この時期、大学は後期試験が終わって長い春休みに入っているし、バスケットボール部の練習も明後日まで休みである。彼女のいる幸せな寮生のようにデートに繰り出すこともない。しかし、それも特に残念だという気はなく、今日は一日中寮にいて、のんびりと洗濯と掃除でもしようかと考えていた花形だったのだが。
――お前も、出掛けた方がいいと思うけど。
今朝早く、パジャマ代わりのジャージ姿で眠い目をこすりながら寮の食堂に入っていった花形に、すっかり身支度を整えて味噌汁を啜っていた藤真が、ちらりと視線を寄越して言った言葉だった。それが今更ながら花形の身に沁みた。

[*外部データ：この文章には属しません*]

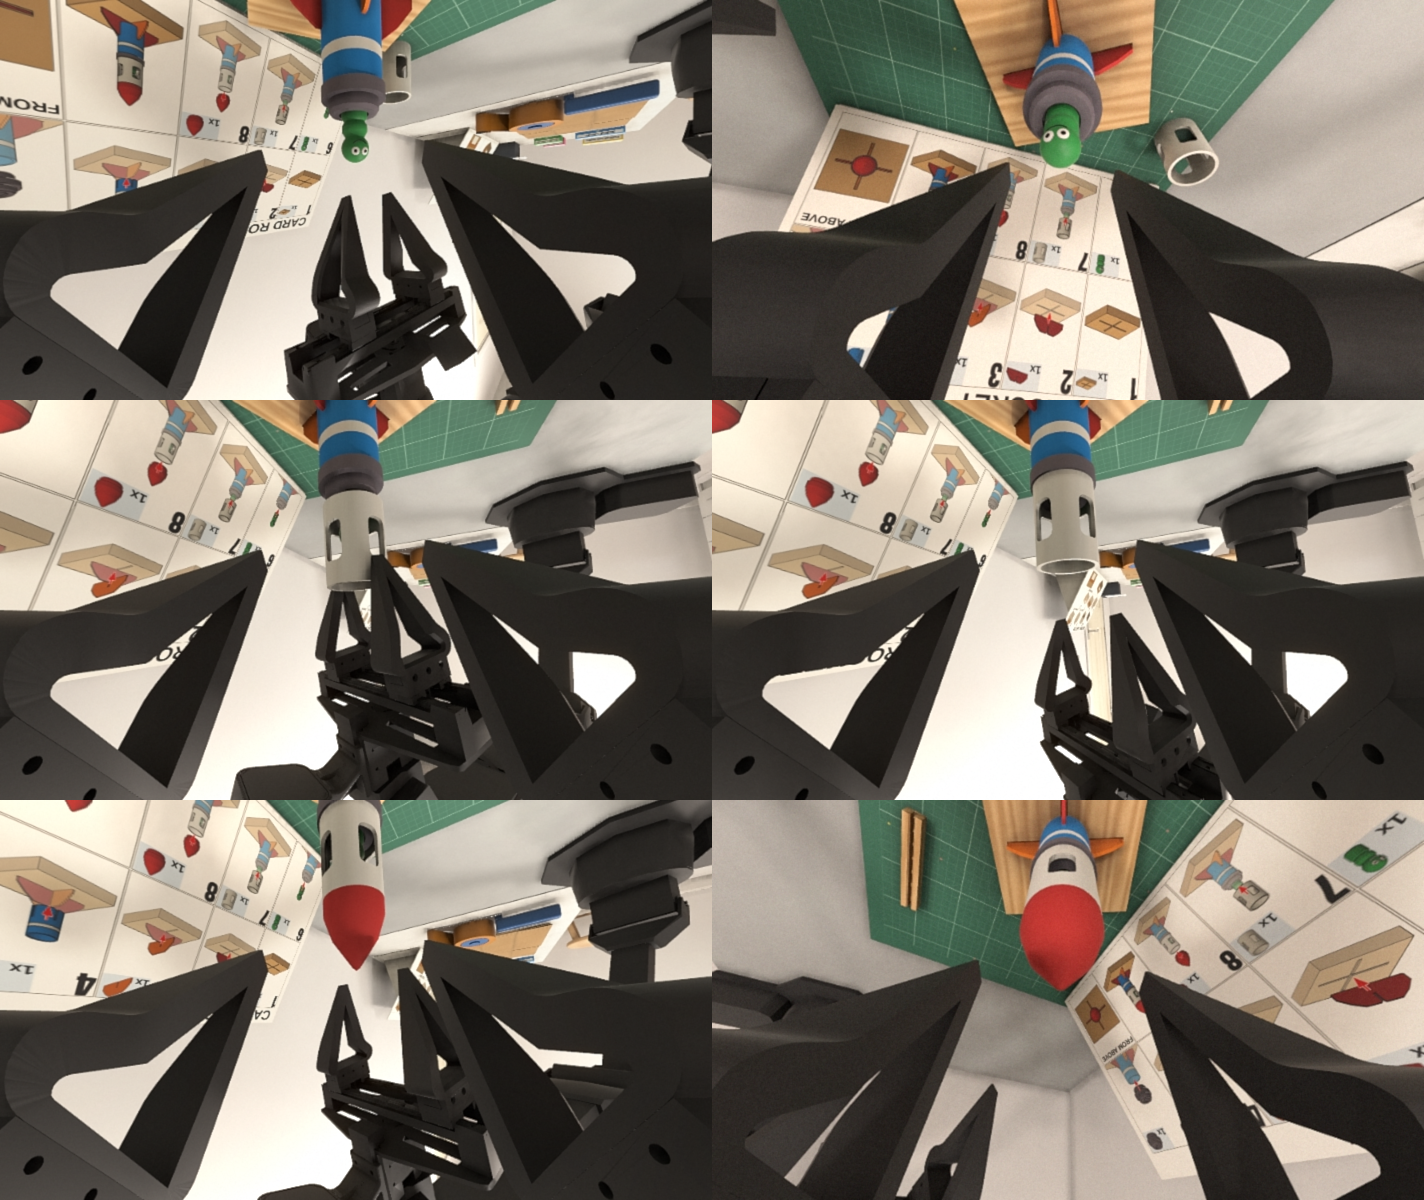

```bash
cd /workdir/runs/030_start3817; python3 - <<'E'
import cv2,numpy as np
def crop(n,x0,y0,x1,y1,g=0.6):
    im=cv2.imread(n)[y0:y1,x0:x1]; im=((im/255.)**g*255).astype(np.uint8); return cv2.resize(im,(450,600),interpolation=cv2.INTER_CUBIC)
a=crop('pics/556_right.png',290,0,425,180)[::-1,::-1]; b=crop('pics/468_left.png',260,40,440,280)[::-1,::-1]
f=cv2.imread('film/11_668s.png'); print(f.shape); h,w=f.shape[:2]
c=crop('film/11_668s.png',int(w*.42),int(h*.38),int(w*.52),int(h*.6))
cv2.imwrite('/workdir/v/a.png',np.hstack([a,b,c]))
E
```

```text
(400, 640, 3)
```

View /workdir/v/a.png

大学1年だった去年、藤真はバレンタインで痛い目を見ている。2月14日は授業も練習もないから、高校のときと違って、校門で待ち伏せされて取り囲まれるといった心配はない――そう思ってすっかり安心していたのに、実際には、藤真が入っているC大の体育会の寮までわざわざチョコレートを持ってくる女の子たちの何と多かったことか。
そのたびに寮の玄関まで呼び出され、寮生たちの羨望と嫉妬を一身に浴びながらチョコを受け取っていた藤真は、夕方にはぐったりと疲れ切って、うわ言のように呟いたのだった。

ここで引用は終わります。